05 March 2013

A Purposive, Unified Culture


White man got no dreaming,
Him go 'nother way.
White man, him go different.
Him got road belong himself.

I have never been able to discover any Aboriginal word for time as an abstract concept.  And the sense of 'history' is wholly alien here....

...The Dreaming conjures up the notion of a sacred, heroic time of the indefinitely remote past, such a time is also, in a sense, still part of the present.  One cannot 'fix' The Dreaming in time: it was, and is, everywhen....

Clearly, The Dreaming is many things in one.  Among them, a kind of narrative to things that once happened; a kind of charter of things that still happen; and a kind of logos or principle of order transcending everything significant to Aboriginal man.  If I am correct in saying so, it is much more complex philosophically than we have so far realised [sic].  I greatly hope that artists and men of letters who (it seems increasingly) find inspiration in Aboriginal Australia will use all their gifts of empathy, but avoid banal projection and subjectivism, if they seek to honour the notion.

-from "The Dreaming," an essay on Australian Aborigines by W. E. H. Stanner (1953)

***

The real language of men is chameleonlike; words refuse to mean what they ought to, and a culture which does not observe this is a culture in decay....there are no plain words.

This is a grave matter.  The belief that there were plain words sponsored the faith, three centuries ago, that science might unite mankind.  After all this time of increasing disunion, in the course of which word-men and scientists have pulled so far apart as only to communicate through interpreters, we are coming to wonder if people only understand one another's words when they pretty nearly understand one another anyway.  There are no plaine speakers either, no plain readers, only groups of us more or less skilled in a greater or lesser number of overlapping languages.  And this is not something that has gone wrong with our culture.  What went wrong with our culture was the insidious belief that it could ever be any other way: that people could, for instance, just speak their "real language."  That was a comforting but atavistic belief.  It is only the people we call savages who have a simple, a purposive, a unified culture: whose poets are "technicians of the sacred."  The decision to leave those simplicities behind, a decision we presumably do not propose to renegotiate, was entailed in our decision not to be savages.  (131)

-Hugh Kenner, The Mechanic Muse (1987)

***

One cannot go back. It is one's destiny inside one.

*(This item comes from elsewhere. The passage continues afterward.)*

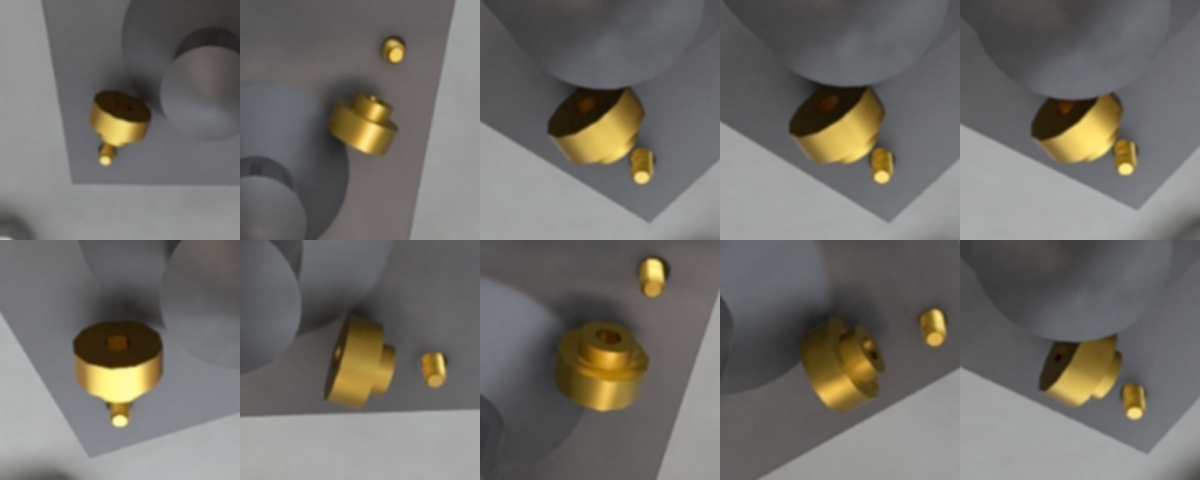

There are these peoples, these 'savages'. One does not despise them. One does not feel superior. But there is a gulf. There is a gulf in time and being. I cannot commingle my being with theirs....

There is an invisible hand grasps my heart and prevents it opening too much to these strangers. They are beautiful, they are like children, they are generous: but they are more than this. They are far off, and in their eyes is an easy darkness of the soft, uncreate past. In a way, they are uncreate. Far be it from me to assume any 'white' superiority. But they are savages. They are gentle and laughing and physically very handsome. But it seems to me, that in living so far, through all our bitter centuries of civilization, we have still been living onwards, forwards. God knows it looks like a cul de sac now...your own soul will tell you that however false and foul our forms and systems are now, still, through the many centuries since Egypt, we have been living and struggling forwards along some road that is no road, and yet is a great life- development. We have struggled on, and on we must still go. We may have to smash things. Then let us smash. And our road may have to take a great swerve, that seems a retrogression....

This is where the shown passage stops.